Porträt einer bemerkenswerten Ausstellung…

 … aus der Blickrichtung von Birgitt Matkowitzeiner Besucherin.
Vielen Dank, dass wir diesen Text hier veröffentlichen können!

Der helle Dielenboden knarrte betreten und eine Woge des Willkommenseins im stillen Dialog über das Leben umfing mich. Durch das betagte Sprossenfenster an der Stirnseite lugte gefiltertes Wintersonnenlicht und schmeichelte der Atmosphäre dieses ehrwürdigen Schlossraumes aus dem 16. Jahrhundert.
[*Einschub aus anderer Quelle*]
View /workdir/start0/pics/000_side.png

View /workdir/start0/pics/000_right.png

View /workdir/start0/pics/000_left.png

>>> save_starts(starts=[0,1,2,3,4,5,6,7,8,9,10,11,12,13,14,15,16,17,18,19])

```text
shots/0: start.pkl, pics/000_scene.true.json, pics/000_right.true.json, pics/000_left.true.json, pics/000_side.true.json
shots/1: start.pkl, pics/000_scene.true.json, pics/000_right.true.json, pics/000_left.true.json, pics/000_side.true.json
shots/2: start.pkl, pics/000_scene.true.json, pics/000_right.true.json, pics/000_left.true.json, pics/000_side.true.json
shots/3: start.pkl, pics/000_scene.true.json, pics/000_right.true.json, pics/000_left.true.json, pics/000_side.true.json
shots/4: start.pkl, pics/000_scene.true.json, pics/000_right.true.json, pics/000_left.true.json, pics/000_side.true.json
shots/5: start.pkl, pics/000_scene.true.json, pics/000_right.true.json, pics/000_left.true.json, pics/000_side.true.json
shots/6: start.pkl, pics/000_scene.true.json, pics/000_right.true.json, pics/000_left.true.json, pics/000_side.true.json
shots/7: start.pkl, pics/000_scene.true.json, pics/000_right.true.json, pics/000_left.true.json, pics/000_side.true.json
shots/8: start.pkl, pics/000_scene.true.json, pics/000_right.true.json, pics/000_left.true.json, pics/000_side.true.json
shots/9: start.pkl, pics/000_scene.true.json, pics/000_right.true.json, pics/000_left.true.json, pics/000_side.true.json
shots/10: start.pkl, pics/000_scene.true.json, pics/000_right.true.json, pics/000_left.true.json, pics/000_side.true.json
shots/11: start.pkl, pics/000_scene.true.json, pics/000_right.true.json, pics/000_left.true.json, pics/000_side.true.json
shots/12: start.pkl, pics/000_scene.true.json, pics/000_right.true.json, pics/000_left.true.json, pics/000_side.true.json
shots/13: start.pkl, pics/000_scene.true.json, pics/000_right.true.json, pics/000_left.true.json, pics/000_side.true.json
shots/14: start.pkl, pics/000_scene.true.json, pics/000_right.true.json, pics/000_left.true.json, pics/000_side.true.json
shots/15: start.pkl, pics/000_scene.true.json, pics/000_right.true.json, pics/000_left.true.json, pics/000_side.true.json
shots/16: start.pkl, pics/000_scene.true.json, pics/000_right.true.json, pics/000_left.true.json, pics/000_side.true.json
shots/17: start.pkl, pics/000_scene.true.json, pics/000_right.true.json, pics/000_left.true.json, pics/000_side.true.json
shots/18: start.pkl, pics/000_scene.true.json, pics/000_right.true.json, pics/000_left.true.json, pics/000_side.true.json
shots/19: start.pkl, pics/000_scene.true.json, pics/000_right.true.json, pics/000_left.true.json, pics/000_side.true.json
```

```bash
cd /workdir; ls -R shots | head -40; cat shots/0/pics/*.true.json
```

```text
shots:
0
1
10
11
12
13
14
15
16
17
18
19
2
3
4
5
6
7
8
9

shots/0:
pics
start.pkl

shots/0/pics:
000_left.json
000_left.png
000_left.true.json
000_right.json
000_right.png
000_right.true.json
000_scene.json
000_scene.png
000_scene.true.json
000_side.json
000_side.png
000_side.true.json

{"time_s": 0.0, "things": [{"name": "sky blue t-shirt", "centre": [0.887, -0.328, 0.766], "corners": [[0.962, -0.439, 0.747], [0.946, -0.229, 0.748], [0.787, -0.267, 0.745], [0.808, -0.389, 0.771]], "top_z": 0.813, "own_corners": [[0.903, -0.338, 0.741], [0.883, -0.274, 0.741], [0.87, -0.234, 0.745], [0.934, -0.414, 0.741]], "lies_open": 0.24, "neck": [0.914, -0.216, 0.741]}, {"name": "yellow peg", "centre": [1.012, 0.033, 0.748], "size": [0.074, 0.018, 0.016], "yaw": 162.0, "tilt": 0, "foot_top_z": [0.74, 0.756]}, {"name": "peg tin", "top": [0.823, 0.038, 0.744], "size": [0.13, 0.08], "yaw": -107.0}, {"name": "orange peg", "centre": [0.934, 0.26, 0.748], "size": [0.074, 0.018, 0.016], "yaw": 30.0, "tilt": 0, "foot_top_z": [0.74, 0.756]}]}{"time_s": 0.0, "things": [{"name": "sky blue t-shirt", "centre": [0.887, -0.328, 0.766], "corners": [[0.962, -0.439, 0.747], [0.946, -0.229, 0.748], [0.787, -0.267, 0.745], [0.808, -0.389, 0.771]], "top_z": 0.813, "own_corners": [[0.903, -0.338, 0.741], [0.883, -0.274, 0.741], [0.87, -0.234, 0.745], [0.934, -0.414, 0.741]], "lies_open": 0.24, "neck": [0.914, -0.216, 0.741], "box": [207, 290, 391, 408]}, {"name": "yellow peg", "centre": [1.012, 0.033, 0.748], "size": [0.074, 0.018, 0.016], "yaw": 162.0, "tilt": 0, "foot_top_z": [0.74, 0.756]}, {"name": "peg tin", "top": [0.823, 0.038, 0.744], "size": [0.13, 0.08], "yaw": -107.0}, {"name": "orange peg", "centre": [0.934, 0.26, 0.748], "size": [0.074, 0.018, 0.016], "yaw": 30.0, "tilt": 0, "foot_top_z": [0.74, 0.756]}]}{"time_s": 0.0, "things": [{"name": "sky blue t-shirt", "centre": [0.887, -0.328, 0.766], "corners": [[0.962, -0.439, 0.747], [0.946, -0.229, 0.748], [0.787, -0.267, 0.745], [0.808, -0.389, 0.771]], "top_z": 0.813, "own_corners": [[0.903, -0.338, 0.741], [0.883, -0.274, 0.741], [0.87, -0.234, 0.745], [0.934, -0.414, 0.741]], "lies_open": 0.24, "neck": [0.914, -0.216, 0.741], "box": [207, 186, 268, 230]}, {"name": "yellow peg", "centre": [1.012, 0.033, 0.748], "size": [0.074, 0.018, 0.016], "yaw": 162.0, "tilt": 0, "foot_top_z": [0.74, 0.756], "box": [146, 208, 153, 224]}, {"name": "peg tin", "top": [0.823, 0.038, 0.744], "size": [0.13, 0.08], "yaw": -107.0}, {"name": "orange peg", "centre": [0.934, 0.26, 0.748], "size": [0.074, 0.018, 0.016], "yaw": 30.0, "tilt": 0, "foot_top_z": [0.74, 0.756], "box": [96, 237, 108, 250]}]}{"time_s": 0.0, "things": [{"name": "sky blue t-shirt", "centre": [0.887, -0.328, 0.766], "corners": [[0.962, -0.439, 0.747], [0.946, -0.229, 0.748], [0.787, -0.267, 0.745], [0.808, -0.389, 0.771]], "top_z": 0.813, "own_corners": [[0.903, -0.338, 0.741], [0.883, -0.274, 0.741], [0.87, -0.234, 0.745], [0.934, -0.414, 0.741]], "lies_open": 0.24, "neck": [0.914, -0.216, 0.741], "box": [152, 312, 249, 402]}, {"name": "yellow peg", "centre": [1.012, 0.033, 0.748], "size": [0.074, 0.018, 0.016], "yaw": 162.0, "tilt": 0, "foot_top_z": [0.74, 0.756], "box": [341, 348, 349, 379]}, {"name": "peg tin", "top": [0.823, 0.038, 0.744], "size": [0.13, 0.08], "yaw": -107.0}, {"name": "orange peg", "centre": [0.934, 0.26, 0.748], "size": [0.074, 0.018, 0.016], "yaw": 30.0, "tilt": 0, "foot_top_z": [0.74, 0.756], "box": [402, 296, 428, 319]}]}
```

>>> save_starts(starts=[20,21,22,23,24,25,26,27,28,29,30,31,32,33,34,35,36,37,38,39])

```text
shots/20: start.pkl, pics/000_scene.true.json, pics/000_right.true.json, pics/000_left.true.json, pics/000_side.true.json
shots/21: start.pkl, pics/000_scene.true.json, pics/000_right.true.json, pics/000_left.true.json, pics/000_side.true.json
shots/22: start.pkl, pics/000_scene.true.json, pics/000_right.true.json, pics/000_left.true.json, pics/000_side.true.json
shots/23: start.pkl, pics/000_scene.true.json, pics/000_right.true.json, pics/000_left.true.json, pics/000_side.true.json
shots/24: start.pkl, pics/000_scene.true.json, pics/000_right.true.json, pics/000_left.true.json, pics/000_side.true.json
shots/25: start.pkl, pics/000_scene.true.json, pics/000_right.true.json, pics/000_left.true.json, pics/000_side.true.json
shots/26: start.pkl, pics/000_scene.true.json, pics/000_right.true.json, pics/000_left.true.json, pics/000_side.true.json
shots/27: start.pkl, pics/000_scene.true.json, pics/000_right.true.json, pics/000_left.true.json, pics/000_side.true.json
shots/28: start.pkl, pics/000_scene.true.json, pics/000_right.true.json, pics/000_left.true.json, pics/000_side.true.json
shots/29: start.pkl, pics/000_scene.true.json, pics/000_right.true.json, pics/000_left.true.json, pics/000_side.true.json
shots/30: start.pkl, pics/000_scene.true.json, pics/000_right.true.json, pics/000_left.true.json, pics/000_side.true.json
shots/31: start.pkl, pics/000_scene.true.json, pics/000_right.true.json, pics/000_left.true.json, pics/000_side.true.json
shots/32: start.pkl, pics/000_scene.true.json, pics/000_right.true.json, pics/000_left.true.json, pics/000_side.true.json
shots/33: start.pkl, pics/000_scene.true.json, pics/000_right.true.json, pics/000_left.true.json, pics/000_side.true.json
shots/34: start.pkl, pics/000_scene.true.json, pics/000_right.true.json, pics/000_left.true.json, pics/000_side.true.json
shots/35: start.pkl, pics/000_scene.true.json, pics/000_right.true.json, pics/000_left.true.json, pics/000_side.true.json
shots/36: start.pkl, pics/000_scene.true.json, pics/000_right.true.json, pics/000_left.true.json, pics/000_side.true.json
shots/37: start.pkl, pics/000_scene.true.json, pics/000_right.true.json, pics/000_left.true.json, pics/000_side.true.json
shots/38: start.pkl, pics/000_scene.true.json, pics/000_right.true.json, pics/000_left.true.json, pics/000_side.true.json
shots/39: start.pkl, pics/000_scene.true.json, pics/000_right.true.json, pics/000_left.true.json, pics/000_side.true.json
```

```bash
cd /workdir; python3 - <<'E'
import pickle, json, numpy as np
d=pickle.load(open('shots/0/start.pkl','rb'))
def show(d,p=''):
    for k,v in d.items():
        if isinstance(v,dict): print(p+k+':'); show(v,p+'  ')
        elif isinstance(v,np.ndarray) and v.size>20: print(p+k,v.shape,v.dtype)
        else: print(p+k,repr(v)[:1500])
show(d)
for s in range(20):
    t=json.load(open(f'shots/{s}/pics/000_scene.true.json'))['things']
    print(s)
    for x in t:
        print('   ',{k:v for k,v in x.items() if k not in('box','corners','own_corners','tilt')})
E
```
Ich hatte Glück, die Mehrzahl der Starnberger spazierte heute am See, nicht in eine Ausstellung; so stand ich für einen Moment allein inmitten ausdrucksstarker Schwarz-Weiß-Porträts und ließ mich überrumpeln von ihrer Schönheit.

Was bewirkte, dass sie mich derart in ihren Bann zogen?

Unter jedem Foto befand sich ein kleiner Text auf weißem Hintergrund mit einer Äußerung der porträtierten Person, die als Überschrift für ihr Leben und Wirken gelten konnte. Ein Kernsatz der Lebensspur, die bereits hinterlassen wurde. Ich untersuchte die Übereinstimmung dieser Worte mit dem abgebildeten Gesicht und der zugehörigen Gestik und guckte mich damit in ein Zwiegespräch mit einem Menschen, den ich gerade kennenlernte. Fantastisch, wie es funktionierte.

Doch das allein war nicht der Schlüssel zur Magie, der ich erlag. Ich begab mich neugierig in den anschließenden großen Saal.

́Künstler der Tafelrunde ́ – schoss mir in den Sinn, mir, die ich als Kind an der Seite von König Artus gekämpft hatte, und durch alte Schlösser gestreift war, als sei ich deren Besitzerin. Die abgebildeten Personen waren nicht alle Künstler, nein, aber das galt es jetzt nicht so genau zu nehmen. Worum es ging, war der Dialog, der im Raum flirrte. Früher saßen hier Menschen um einen Tisch herum, jetzt kommunizierte das reale Leben still von der Wand herunter. Doch auch das traf noch nicht den Punkt. Ich platzierte mich in die Raummitte (dahin, wo früher die Tafel stand), und plötzlich wusste ich es:

Die Augen! Ich konnte in ihren Augen lesen!

41 Personen mit 41 Wesenszügen. Sonnige, nachdenkliche, fröhliche Purzelbäume schlagende, von zielgerichtetem Willen geleitete, sich selbstsicher behauptende, hinterfragende, und zahlreiche weitere aus übergeordneten Zuschreibungen in variantenreichen Details aus Augen ablesbar. Augen, die fast durchgehend strahlten. Emotionen, festgehaltenen Bewegungen, die nie eingefroren wirkten sondern die Zukunft würden überdauern können.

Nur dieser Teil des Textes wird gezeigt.